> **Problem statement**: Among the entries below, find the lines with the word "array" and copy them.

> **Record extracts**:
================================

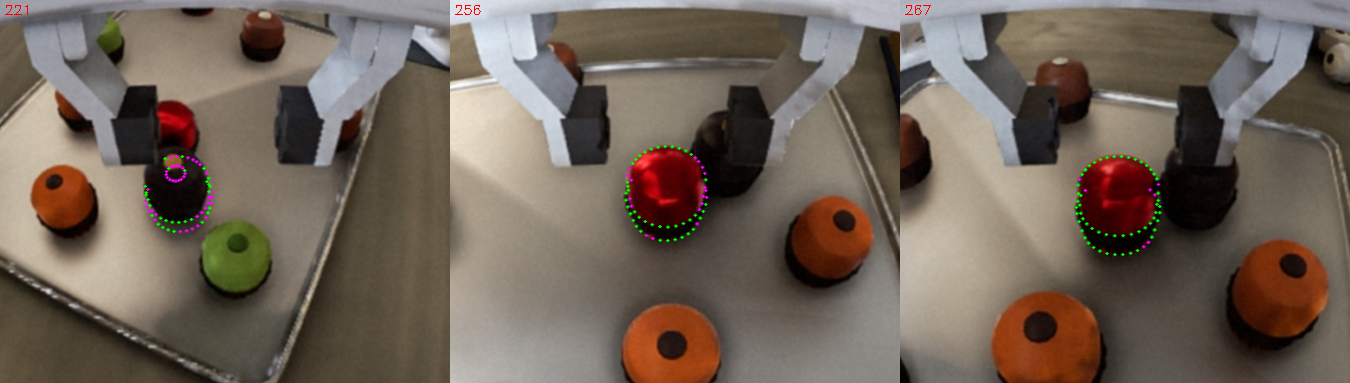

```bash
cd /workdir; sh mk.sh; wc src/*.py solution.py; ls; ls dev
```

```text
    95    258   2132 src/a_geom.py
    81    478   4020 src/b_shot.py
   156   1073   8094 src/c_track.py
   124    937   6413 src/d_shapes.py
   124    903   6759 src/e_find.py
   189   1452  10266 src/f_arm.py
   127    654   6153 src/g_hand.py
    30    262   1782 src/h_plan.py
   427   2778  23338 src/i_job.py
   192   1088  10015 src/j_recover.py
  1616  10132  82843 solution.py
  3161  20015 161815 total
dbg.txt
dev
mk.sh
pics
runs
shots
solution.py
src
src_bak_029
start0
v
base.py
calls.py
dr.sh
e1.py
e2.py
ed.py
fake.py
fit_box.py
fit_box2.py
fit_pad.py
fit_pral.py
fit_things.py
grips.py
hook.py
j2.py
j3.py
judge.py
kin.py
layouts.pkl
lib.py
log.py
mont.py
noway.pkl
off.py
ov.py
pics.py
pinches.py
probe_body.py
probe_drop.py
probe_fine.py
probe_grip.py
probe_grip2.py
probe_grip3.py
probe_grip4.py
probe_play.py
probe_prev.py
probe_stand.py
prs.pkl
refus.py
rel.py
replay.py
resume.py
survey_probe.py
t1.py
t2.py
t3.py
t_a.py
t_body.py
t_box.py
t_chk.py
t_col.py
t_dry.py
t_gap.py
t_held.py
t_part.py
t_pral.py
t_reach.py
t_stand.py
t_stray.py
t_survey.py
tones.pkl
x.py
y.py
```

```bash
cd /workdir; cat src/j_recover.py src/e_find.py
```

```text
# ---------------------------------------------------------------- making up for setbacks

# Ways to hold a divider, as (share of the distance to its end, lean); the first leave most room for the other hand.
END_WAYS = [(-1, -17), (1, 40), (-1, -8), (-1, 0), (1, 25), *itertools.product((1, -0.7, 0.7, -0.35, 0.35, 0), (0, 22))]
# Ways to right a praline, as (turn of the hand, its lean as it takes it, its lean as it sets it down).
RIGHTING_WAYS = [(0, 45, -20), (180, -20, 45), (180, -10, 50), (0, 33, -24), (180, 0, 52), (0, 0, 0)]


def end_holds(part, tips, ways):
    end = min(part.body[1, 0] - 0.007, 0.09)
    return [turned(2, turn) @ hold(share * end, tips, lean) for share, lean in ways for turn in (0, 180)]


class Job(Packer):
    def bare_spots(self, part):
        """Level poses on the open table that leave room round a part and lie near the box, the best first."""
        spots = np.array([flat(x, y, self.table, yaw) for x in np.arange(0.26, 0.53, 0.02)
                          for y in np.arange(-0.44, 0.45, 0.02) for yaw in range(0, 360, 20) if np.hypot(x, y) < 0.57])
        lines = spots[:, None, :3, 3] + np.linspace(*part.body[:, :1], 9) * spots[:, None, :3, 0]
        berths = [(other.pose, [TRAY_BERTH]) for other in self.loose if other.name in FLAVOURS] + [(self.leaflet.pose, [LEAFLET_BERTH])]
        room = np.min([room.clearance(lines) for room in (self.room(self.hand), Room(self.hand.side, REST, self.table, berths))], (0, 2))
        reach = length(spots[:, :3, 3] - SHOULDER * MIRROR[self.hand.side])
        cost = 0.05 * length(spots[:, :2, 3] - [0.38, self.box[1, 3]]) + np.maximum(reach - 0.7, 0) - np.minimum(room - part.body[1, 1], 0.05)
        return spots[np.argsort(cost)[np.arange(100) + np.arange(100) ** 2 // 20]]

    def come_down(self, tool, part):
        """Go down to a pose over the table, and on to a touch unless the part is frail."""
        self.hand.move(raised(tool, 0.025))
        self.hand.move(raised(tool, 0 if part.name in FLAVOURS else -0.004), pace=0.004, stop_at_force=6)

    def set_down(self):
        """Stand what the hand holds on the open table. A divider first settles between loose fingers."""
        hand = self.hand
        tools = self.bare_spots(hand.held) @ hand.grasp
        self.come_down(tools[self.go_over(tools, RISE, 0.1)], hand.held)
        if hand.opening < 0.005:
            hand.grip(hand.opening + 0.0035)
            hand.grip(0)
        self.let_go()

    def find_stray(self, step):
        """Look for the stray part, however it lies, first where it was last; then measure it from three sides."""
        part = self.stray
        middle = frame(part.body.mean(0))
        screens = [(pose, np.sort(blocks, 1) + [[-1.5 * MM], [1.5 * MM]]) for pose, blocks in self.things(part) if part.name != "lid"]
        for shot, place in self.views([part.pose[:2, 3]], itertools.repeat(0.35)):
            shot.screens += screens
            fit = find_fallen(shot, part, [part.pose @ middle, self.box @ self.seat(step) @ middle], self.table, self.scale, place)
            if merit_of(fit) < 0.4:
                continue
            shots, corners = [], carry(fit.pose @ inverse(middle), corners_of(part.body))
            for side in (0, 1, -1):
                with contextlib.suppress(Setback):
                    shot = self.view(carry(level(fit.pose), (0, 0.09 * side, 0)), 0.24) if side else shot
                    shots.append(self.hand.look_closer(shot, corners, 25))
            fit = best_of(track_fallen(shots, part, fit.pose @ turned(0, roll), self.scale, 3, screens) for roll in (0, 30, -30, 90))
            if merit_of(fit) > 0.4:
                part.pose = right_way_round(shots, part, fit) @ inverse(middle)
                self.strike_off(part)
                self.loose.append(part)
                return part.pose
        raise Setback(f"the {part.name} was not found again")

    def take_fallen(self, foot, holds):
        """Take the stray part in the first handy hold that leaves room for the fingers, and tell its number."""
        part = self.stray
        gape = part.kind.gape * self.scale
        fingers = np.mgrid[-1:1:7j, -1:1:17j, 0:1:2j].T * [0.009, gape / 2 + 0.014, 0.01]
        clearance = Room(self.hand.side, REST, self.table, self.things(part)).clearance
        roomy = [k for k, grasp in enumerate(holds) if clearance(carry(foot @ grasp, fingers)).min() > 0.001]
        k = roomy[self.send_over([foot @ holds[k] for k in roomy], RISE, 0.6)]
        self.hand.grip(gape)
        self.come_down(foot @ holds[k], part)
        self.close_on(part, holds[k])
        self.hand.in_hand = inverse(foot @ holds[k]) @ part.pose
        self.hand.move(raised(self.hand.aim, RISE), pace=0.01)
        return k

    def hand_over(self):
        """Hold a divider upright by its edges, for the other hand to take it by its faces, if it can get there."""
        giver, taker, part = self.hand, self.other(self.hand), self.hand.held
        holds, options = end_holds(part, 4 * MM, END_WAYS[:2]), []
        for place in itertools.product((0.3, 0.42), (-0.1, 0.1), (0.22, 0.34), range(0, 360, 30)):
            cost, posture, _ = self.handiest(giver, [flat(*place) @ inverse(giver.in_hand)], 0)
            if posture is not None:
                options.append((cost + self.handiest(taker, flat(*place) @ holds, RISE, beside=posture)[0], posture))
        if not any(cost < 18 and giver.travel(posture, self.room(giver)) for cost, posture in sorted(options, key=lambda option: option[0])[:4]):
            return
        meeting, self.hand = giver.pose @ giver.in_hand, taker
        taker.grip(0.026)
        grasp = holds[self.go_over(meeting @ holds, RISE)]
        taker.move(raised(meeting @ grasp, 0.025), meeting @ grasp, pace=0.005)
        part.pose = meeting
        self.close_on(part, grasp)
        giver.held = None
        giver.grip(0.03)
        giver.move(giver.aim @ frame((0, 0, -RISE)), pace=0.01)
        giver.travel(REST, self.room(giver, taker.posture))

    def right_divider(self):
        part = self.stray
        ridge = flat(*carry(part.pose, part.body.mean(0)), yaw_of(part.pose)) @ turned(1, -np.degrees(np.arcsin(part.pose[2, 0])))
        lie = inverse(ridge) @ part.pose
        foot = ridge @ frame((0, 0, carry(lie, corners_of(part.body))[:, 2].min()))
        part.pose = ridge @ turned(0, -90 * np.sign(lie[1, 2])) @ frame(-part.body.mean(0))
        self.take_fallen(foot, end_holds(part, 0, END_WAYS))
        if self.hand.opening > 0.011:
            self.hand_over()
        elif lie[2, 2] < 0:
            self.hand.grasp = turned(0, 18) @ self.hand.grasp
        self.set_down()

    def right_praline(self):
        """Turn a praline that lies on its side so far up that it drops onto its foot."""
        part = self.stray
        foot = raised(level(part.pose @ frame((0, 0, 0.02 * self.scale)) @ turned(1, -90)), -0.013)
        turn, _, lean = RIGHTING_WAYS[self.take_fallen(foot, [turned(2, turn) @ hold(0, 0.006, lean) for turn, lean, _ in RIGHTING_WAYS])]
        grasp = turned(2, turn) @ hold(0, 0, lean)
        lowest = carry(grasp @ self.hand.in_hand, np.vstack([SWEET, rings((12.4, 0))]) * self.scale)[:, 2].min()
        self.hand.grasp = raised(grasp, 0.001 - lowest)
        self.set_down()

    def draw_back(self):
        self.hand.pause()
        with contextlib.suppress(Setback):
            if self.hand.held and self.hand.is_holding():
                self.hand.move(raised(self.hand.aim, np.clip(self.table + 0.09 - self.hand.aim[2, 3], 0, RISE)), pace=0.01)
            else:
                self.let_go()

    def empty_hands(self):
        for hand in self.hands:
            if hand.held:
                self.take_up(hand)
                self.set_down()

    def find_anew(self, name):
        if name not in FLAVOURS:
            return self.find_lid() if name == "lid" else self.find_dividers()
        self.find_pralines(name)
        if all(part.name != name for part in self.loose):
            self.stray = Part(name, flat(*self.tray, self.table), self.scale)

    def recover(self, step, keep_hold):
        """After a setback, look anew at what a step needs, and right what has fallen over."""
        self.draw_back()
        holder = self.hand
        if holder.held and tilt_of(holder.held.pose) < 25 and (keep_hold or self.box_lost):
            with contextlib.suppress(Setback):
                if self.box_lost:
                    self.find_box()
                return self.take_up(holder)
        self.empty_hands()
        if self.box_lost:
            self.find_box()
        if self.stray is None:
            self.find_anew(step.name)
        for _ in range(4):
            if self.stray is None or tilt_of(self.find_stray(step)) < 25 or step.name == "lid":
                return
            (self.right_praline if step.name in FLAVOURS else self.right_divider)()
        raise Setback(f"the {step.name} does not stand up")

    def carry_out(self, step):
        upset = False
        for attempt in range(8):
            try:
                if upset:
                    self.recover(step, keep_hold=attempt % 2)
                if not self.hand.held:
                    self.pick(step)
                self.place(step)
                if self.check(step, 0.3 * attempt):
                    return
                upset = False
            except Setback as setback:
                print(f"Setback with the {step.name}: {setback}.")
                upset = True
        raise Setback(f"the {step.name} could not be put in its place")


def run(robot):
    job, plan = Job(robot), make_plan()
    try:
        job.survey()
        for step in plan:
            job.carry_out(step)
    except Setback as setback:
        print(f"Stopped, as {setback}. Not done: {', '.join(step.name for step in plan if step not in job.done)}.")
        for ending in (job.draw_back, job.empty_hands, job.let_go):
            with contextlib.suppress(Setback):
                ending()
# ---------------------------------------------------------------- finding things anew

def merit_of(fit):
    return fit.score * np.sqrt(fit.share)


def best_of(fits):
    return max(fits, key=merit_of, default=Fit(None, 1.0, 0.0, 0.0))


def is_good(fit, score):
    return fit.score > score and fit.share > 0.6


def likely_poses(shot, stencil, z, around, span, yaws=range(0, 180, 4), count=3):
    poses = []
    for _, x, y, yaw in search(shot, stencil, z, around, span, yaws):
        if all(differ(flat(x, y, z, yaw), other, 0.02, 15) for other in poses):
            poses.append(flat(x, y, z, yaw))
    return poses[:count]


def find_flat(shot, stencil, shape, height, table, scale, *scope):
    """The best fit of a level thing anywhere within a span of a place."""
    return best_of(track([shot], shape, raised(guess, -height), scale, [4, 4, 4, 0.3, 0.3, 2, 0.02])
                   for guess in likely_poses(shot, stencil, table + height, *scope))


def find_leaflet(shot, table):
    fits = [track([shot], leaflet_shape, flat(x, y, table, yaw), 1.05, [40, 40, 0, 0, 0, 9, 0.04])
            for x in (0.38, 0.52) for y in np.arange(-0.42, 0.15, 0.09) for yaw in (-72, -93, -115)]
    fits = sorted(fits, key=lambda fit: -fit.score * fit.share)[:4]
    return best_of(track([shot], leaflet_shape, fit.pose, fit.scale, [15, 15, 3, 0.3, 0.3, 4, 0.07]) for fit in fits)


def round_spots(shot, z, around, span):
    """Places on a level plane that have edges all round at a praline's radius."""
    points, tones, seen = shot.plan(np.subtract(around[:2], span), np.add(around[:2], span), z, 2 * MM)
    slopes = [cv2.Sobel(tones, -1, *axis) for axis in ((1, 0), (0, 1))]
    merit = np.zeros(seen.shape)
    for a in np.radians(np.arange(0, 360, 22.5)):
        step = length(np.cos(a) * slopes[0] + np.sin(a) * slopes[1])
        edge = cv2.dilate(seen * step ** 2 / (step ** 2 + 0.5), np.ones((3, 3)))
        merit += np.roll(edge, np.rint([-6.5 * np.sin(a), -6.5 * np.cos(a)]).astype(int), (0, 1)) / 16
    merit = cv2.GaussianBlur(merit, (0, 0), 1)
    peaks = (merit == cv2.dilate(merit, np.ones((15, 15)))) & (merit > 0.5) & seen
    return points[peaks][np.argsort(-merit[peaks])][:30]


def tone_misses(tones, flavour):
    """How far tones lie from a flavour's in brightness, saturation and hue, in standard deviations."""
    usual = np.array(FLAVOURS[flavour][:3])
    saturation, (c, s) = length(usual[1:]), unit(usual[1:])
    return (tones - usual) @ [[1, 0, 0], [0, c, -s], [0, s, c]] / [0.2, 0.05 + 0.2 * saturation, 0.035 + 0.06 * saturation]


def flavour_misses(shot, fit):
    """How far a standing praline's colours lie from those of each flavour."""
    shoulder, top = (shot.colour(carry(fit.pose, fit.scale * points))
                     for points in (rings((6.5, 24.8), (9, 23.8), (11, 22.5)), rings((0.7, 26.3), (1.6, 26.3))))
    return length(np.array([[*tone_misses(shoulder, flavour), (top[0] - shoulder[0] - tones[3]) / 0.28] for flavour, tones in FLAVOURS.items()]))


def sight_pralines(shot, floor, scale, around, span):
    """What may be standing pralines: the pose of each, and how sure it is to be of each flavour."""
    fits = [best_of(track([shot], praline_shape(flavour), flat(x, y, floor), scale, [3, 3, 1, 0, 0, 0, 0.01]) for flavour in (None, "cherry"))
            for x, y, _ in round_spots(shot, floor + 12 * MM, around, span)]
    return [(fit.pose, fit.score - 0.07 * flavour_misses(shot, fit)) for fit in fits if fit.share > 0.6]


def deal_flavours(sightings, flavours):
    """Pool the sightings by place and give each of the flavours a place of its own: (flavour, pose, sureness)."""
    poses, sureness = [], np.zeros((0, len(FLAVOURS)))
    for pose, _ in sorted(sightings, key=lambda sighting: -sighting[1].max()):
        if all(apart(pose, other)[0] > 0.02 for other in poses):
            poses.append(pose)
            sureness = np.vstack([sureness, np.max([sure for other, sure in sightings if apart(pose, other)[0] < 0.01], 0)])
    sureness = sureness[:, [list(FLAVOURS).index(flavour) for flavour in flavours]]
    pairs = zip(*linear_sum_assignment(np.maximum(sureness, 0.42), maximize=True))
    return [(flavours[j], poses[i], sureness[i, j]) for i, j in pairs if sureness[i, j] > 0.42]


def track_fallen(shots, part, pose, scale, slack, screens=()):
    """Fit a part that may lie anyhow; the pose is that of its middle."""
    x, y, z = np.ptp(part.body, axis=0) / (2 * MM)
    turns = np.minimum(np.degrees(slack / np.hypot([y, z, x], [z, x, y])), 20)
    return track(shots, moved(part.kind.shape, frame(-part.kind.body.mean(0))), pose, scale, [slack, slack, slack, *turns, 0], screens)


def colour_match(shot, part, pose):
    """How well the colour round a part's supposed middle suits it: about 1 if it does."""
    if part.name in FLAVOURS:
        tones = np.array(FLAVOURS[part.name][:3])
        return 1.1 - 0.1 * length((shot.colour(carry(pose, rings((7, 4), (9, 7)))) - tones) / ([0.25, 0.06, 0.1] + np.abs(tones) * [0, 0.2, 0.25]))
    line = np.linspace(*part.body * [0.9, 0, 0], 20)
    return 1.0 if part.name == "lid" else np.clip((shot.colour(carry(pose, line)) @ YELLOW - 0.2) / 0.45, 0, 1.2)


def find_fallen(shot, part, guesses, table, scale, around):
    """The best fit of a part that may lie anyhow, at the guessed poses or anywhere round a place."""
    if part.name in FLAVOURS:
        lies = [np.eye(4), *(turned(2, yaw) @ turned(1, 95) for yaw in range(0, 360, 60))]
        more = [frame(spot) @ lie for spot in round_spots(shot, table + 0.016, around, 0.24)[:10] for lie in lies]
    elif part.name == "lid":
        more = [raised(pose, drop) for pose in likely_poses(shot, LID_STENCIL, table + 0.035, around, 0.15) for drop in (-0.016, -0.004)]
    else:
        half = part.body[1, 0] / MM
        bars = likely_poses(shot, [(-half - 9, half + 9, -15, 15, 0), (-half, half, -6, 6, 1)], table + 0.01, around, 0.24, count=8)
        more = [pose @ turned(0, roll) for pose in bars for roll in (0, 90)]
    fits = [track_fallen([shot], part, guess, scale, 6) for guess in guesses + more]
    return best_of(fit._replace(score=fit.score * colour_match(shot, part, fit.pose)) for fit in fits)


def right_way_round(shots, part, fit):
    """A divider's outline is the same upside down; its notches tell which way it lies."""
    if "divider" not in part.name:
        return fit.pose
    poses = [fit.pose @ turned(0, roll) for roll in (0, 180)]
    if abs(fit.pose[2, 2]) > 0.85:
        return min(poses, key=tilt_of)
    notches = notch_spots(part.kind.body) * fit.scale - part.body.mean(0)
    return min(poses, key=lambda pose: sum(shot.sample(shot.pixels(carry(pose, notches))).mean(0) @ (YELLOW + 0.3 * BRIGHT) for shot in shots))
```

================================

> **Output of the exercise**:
        spots = np.array([flat(x, y, self.table, yaw) for x in np.arange(0.26, 0.53, 0.02)
    usual = np.array(FLAVOURS[flavour][:3])
    return length(np.array([[*tone_misses(shoulder, flavour), (top[0] - shoulder[0] - tones[3]) / 0.28] for flavour, tones in FLAVOURS.items()]))
        tones = np.array(FLAVOURS[part.name][:3])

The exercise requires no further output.